La publicité en faveur de la "manif pour tous" dans les pages du Monde avait fait bondir de son siège Pierre Bergé, l'un des propriétaires du journal. L'édito publiée en Une du quotidien cet après-midi devrait l'apaiser, même s'il n'existe probablement pas de lien entre sa colère et ce texte en faveur du mariage pour tous.
"Argent, famille : la France se crispe", titre le quotidien du soir qui s'arrête sur les déclarations de patrimoine des ministres et la radicalisation du mouvement des anti-mariage gay. Ce dossier est accompagné d'un édito engagé, ou plus exactement favorable à l'ouverture du mariage aux personnes de même sexe alors que le journal était resté assez neutre sur le sujet jusqu'à présent.
Le Monde condamne d'abord la radicalisation du mouvement ces derniers jours. "Sur fond de crise économique et sociale, la réforme du mariage offre aux esprits échauffés un terrain d'action propice, écrit le journal. Il a suffi, au lendemain de l'adoption du texte par le Sénat, que le gouvernement accélère le calendrier parlementaire et prévoie une deuxième lecture à l'Assemblée dès cette semaine, pour que l'une parle de 'dictature', l'autre de 'guerre civile' ou, à tout le moins, de 'déni de démocratie'. On croit rêver ! Voilà une réforme qui faisait partie des engagements de M. Hollande. Qui a fait l'objet d'un très large débat depuis six mois. Qui a été examinée de façon approfondie pendant des centaines d'heures au Parlement. Une réforme, enfin, qui crée des droits nouveaux pour les couples homosexuels sans en enlever aucun aux autres familles. Bref, une réforme progressiste, nécessaire et légitime."
Le journal du soir fustige les opposants au texte, qui ont "une conception singulière de la démocratie". "A leurs yeux, à l'évidence, le vote du Parlement ne pèse rien contre la 'rue', et les élus du peuple ne sont pas, ou plus, les représentants légitimes du peuple", écrit le journal, tout en mettant en garde les responsables de l'UMP "(qui) seraient bien avisés de ne pas souffler sur les braises, sauf à voir, demain, le boomerang leur revenir dans la figure."

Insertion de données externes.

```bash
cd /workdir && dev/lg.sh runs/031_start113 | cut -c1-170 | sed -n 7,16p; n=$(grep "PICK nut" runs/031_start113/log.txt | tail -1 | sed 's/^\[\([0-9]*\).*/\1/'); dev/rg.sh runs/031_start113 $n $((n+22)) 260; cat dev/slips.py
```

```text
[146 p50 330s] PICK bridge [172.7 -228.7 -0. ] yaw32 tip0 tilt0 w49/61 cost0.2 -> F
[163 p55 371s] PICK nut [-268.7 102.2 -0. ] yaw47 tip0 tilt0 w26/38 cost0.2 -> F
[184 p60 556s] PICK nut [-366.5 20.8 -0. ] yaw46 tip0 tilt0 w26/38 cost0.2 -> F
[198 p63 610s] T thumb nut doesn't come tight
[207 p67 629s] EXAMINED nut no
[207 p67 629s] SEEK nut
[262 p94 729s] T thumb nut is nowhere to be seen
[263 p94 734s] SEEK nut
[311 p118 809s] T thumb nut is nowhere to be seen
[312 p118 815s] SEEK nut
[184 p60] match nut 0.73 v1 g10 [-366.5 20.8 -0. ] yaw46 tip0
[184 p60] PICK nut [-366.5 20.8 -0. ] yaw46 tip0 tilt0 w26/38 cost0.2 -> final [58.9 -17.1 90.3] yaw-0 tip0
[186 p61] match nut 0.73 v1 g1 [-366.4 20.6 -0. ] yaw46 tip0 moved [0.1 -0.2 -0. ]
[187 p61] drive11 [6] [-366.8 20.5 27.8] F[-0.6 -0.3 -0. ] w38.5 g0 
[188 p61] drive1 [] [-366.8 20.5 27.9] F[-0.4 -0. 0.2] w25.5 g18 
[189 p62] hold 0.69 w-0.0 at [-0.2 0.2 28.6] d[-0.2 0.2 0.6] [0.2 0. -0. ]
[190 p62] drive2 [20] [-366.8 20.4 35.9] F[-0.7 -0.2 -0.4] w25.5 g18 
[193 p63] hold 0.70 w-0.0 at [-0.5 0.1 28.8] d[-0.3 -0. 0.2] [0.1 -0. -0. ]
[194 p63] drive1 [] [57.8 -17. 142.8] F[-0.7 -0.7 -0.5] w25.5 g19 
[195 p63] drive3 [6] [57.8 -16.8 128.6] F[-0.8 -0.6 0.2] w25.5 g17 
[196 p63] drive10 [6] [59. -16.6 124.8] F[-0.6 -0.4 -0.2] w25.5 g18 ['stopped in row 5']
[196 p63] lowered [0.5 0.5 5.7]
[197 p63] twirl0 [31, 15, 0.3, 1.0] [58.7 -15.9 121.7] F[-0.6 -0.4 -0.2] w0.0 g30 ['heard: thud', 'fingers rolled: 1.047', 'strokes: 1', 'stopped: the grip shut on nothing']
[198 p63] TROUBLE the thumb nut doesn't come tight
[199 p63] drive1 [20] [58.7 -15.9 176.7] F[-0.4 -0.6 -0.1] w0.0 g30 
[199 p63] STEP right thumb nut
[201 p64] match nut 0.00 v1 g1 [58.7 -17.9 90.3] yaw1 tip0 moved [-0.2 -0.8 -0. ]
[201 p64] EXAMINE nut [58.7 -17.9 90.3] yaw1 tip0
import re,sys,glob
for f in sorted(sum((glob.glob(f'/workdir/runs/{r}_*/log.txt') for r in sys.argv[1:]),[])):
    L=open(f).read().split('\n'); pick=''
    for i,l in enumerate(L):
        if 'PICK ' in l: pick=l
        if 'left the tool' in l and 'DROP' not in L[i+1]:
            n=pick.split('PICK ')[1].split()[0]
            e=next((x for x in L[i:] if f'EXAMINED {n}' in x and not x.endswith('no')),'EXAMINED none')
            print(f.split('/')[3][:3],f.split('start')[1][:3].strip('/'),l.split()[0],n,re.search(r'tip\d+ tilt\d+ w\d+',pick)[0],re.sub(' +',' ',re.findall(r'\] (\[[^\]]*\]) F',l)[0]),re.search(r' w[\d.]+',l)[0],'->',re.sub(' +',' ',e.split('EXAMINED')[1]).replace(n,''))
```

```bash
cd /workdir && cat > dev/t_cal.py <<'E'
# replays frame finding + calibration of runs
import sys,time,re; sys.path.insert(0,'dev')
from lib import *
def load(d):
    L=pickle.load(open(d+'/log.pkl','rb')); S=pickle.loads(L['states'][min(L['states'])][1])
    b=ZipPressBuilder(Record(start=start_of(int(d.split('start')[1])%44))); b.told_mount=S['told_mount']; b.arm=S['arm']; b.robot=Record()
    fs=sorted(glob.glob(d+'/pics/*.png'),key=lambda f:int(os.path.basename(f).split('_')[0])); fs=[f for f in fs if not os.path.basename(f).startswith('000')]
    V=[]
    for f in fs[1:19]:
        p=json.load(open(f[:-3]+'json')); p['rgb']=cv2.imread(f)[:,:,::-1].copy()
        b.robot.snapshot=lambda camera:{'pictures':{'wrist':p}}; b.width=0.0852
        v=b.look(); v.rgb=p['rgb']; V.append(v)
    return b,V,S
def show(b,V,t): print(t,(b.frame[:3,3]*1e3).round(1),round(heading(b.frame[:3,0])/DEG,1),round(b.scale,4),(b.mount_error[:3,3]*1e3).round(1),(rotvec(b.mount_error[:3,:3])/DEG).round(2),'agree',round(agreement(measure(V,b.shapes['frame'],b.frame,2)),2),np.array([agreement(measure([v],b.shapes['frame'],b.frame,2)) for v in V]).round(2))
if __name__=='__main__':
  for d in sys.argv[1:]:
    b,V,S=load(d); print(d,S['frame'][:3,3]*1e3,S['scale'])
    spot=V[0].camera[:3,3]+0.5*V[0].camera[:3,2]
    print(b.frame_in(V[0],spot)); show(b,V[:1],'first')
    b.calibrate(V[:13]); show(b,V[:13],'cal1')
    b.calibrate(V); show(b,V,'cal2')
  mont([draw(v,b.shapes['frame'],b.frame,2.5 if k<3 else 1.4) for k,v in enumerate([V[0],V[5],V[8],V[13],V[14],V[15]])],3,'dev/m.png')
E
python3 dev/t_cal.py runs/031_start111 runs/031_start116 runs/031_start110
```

Enfin, cette crispation des opposants autour du projet de loi serait, pour le quotidien, "révélatrice de leur conception de la société française". "Peu ou prou inspirée de la doctrine de l'Eglise, cette droite conservatrice, et bien souvent réactionnaire, fait de sa conception du mariage et de la famille le dernier rempart de 'l'ordre naturel' de la société contre les dérèglements de l'individualisme contemporain, dont l'homosexualité reste l'une des manifestations inacceptables. Réclamant le respect de ses convictions, elle n'en pratique que mieux l'intolérance."